I've decided to shave off all of my hair—here's why
"It's just hair, right?"
How many hands would you need to count the amount of hair products in your bathroom? How many hours have you spent agonizing over a bad hair day? If you're anything like me, it's too many. In 2018, the hair care industry is estimated to be worth 87.73 billion US dollars! Despite all of this, the reason I've decided I'm going to shave my head is a little deeper than saving time and money (although the thought of shaving hours off of wash day is *definitely* appealing). I'm shaving my head for my own personal freedom.
Now you may be thinking that I sound a little insane. "You think shaving your head going to give you freedom?" "Isn't that a little drastic?" The answer is yes and yes. Everyone struggles with self esteem, and it's no secret that the beauty industry targets those insecurities to make money. Not every girl wears makeup, but the majority of girls and women are extremely attached to their hair. If you've ever seen the makeover episodes of America's Next Top Model you know what I mean. Models shed tears galore at the thought of having to change or cut their hair. As girls we're socialized to think that our hair is the key to our beauty, our femininity and our worth. And as a black woman, learning to love myself and my natural hair has been a long journey in itself, but I need to take it one step further.
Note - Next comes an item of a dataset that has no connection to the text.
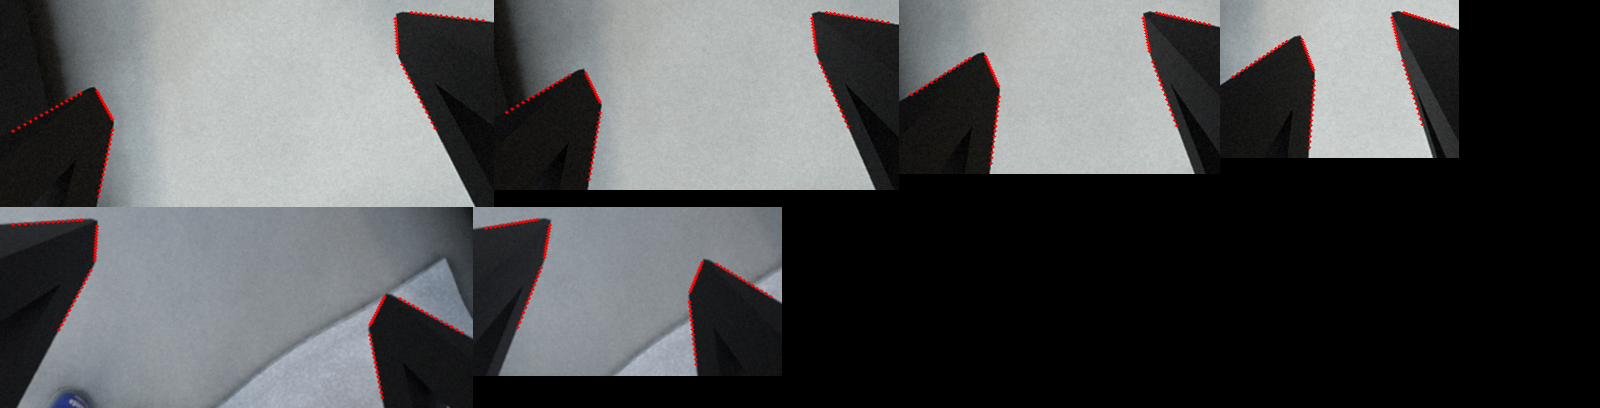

I'm growing tired of not feeling beautiful unless my hair is *done* and my edges are *laid.* I'm over obsessing over how long my hair is getting and whether it's growing, feeling bad about myself when my hair doesn't match up to the beauty standards set up for us. I'm tired of only feeling the most beautiful when my hair is in long braids and can be swung around and adorned. Often I'd find myself changing my look in order to match my hair. When I wear my natural hair I feel as though I can't dress as tomboyish as I usually do for fear of not looking womanly enough. That is a problem. Hair for women and girls can be a tool for self expression, but it can also be a tool to hide. I don't want to hide anymore.
Don't be mistaken though, I have my fair share of doubts and hesitations. To be honest I'm scared out of my mind. Especially as it draws nearer to the time I've decided to do it—the first week of the new year. What if my head looks weird? What if my forehead is too big for this? What will people think of me? How will my significant other react, my parents? Will I be able to get a job? I thought all those thing, but then it dawned on me: I *have* to block out those thoughts. If I let them in, they can have as much of a hold on my life as my hair does.
Shaving my head is my way of facing fears head on. I have to look at myself in the mirror and love what I see, because no matter what I do with my hair I'll have this face for the rest of my life. And I have to trust that I am beautiful regardless of what's on my head. Besides, it's just hair right?